Director James in testimony before the U.S. Senate, March 18, 2002


  • OPM employees are competent and have the tools and resources needed to accomplish the agency’s goals.


  • To ensure OPM’s ability and capacity to manage its resources and accomplish its strategic plan, we will maximize the value of OPM by being a model organization for the Federal Government.


  • Restructure OPM to be aligned with its strategic goals.
  • Improve internal and external communications to ensure that OPM employees and stakeholders understand OPM’s mission, goals, and accomplishments and to share our story with American citizens.
  • Implement effective human capital strategies that enable OPM to attract, retain, develop, manage and reward the high-performing and diverse workforce necessary to accomplish our mission.
  • Implement an information technology framework that supports integration across business lines and provides a source of consistent, reliable, accurate and secure information to employees and customers.
  • Improve financial management processes and integrate budget and performance information in order to identify the true cost of services and increase the focus on accountability.
  • Use competitive sourcing as a key tool to ensure taxpayers are getting the best return on their investment.
  • Develop useful outcome measures that assess the contributions of OPM to its customers and citizens.
  • Implement the President’s Management Agenda internally.

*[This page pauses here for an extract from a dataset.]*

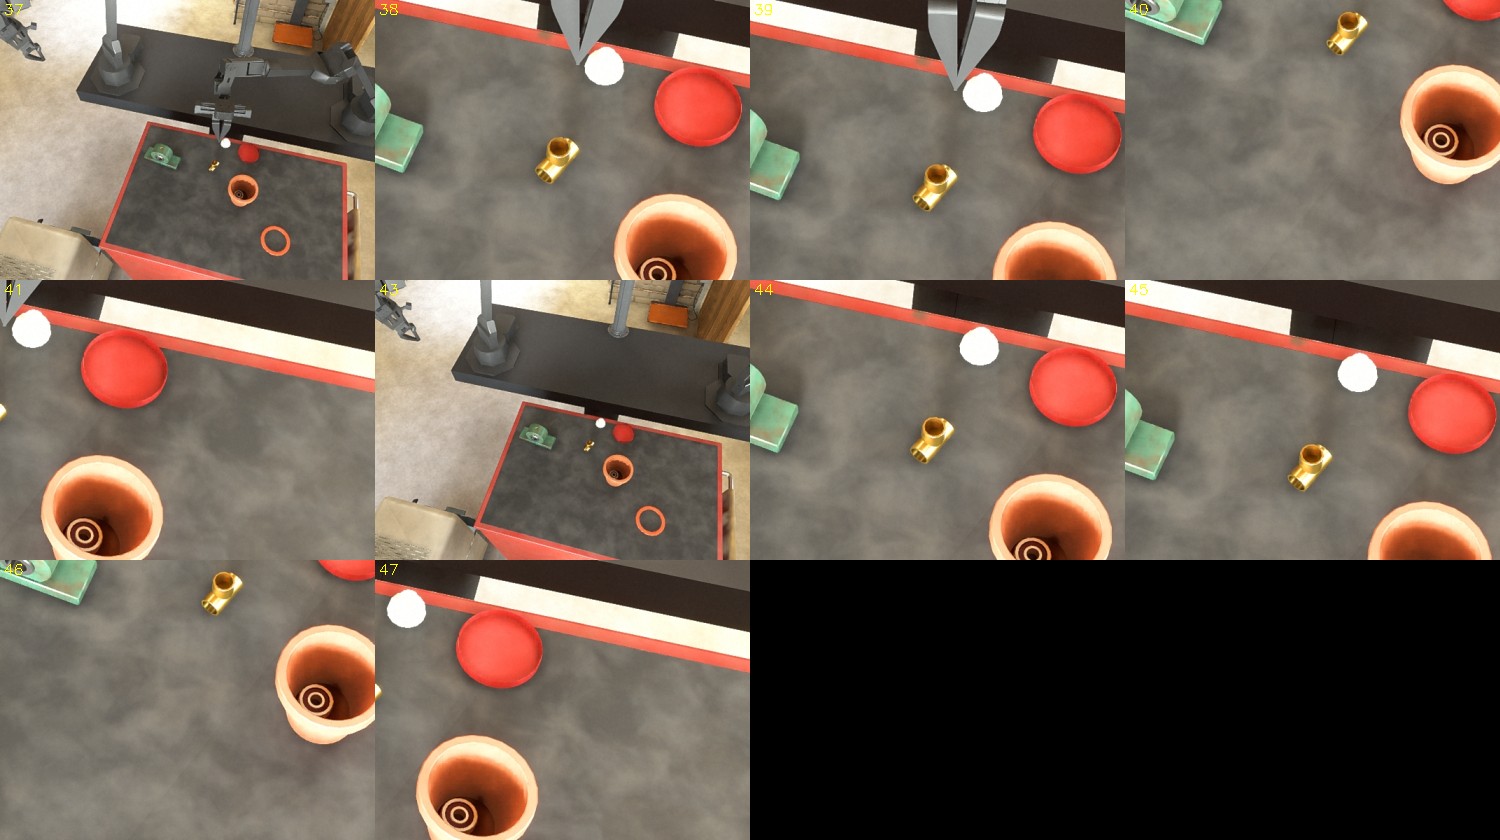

Performance Indicators/Measures

The key measure of OPM’s management strategy will be how effective OPM’s activities are in achieving its goals. Since OPM is undertaking new and expanded roles, our work to develop new outcome measures is critical in demonstrating our effectiveness. As we develop these new measures, OPM will use internal measures of success for those strategies that affect internal operations such as the strategies to improve communication and improve its workforce. We will survey employees to determine the impact of management policies that support them and make improvements based on the results. We will use the Executive Branch Scorecard to measure our success in implementing the President’s Management Agenda. Examples of such indicators are:

  • Degree to which OPM meets its strategic goals;
  • Increased satisfaction among employees;
  • Program managers agree better financial data is provided;
  • Program managers believe automated solutions are employed effectively;
  • Program managers agree OPM has the right people in the right place to achieve results;
  • President’s Management Agenda plans are met; and
  • Security office responds appropriately when required, ensuring the safety of OPM employees.
The average age of OPM retirees in FY 2001 was 55.